Шел второй месяц константинопольского житья. Уличка Эшреф-эффенди в Таталве ожила. Дом Мусиных-Пушкиных оживил глухую местность. Уличка сразу, через три-четыре дома, срывалась в обрыв, уходила в какой-то ничем не ограниченный пустырь, точно здесь кончалась вселенная.
Дом стал люден. Все прибывали офицеры, сражавшиеся в Крыму, товарищи двух молодых Мусиных-Пушкиных.

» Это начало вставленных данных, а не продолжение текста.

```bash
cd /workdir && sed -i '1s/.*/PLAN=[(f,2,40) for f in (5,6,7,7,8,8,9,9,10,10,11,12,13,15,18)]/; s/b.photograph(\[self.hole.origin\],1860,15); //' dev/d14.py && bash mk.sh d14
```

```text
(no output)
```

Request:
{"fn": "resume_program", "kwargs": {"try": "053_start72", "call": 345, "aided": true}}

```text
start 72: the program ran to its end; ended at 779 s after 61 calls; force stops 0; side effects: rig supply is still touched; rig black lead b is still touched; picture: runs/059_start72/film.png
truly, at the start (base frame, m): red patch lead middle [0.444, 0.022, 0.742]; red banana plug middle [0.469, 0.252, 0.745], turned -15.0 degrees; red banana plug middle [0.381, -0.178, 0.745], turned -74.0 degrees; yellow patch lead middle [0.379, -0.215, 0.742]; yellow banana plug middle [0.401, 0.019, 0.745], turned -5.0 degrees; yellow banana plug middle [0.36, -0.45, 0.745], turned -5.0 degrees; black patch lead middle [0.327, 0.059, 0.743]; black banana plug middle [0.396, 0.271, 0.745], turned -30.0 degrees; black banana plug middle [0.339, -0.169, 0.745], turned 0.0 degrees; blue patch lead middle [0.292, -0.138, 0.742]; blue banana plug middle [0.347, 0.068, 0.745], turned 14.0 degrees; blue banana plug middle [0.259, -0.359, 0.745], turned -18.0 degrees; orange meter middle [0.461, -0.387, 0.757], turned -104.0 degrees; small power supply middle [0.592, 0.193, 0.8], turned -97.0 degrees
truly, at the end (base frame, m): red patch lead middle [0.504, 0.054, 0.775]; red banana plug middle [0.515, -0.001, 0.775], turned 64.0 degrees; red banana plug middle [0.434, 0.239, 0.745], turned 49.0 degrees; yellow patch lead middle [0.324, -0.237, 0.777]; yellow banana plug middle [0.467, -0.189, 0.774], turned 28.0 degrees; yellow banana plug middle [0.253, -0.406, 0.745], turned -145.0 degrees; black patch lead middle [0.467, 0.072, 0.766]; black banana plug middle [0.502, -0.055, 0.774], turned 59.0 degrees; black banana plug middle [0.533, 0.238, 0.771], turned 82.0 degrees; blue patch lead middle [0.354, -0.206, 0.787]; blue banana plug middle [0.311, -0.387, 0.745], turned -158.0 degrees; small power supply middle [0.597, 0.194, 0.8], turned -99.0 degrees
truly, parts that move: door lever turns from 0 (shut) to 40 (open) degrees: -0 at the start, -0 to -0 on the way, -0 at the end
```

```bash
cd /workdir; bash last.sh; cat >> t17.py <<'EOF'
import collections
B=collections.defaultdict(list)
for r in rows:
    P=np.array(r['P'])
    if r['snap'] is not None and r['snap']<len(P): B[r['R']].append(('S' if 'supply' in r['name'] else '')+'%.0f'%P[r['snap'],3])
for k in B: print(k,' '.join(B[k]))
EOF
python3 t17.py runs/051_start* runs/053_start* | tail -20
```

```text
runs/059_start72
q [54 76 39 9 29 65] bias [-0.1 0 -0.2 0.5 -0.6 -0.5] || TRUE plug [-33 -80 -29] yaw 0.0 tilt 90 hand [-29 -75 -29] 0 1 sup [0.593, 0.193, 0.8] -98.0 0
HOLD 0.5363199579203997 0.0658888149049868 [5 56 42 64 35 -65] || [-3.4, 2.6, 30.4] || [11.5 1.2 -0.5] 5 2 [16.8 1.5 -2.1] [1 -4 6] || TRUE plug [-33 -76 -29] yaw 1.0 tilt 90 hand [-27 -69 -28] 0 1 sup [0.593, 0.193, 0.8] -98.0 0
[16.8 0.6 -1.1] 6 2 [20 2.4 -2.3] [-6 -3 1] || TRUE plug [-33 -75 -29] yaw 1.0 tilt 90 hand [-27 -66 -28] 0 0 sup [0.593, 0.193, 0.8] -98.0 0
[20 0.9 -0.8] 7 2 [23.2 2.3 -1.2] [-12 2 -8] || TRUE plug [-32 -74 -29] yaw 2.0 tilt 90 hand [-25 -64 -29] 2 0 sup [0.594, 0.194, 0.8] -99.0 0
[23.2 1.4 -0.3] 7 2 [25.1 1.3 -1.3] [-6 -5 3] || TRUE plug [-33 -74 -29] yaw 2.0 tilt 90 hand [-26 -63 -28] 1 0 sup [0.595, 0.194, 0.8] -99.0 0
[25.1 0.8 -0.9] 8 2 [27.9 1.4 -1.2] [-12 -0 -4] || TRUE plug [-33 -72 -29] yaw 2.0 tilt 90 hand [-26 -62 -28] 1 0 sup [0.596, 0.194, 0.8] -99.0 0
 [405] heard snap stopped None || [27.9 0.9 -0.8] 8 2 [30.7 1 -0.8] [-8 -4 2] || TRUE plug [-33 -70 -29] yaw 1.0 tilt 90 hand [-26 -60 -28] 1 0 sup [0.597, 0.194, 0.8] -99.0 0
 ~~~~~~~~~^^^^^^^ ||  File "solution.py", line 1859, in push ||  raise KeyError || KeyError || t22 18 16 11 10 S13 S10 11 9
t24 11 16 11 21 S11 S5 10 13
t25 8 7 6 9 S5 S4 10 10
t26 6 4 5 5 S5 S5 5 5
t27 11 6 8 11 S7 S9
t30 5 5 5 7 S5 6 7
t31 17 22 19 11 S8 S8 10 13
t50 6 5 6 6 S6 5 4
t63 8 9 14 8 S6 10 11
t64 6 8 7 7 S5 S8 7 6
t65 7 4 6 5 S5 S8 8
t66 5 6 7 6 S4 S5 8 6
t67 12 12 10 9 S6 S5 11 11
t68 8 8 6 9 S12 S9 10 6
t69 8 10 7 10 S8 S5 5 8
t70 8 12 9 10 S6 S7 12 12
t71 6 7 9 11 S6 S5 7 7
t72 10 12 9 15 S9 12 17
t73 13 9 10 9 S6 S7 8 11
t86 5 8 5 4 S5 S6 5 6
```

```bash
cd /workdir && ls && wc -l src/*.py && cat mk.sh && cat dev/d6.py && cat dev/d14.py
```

За стол нас теперь садилось человек семнадцать. Я жил внизу в бельэтаже; через переднюю помещались А.М. Кауфман-Туркестанский и граф И.А. Уваров.
Чуть не забыл еще одного обитателя нашего дома - старого, крупного, сизо-серого, почти синего кота, представлявшего собой целую шубу. Я его назвал Кошкинзоном, а молодежь называла его Васькой и давала ему при всяком удобном случае скрытые пинки ногой. Кошкинзон предпочитал поэтому пребывать у нас внизу. Такой сметки и эдисоновской изобретательности я ни у одного кота не видел. Он открывал запертые двери для того, чтобы проникнуть в комнаты, где его что-нибудь соблазняло, например постланная кровать. Для этого он прыгал на дверную ручку и повисал на ней тяжестью своего тела. Непостижимо, как он мог до этого сам додуматься, потому что едва ли кто-нибудь выдрессировал животное себе на пагубу. Турецкие кошки, впрочем, славятся умом и тонкой психикой.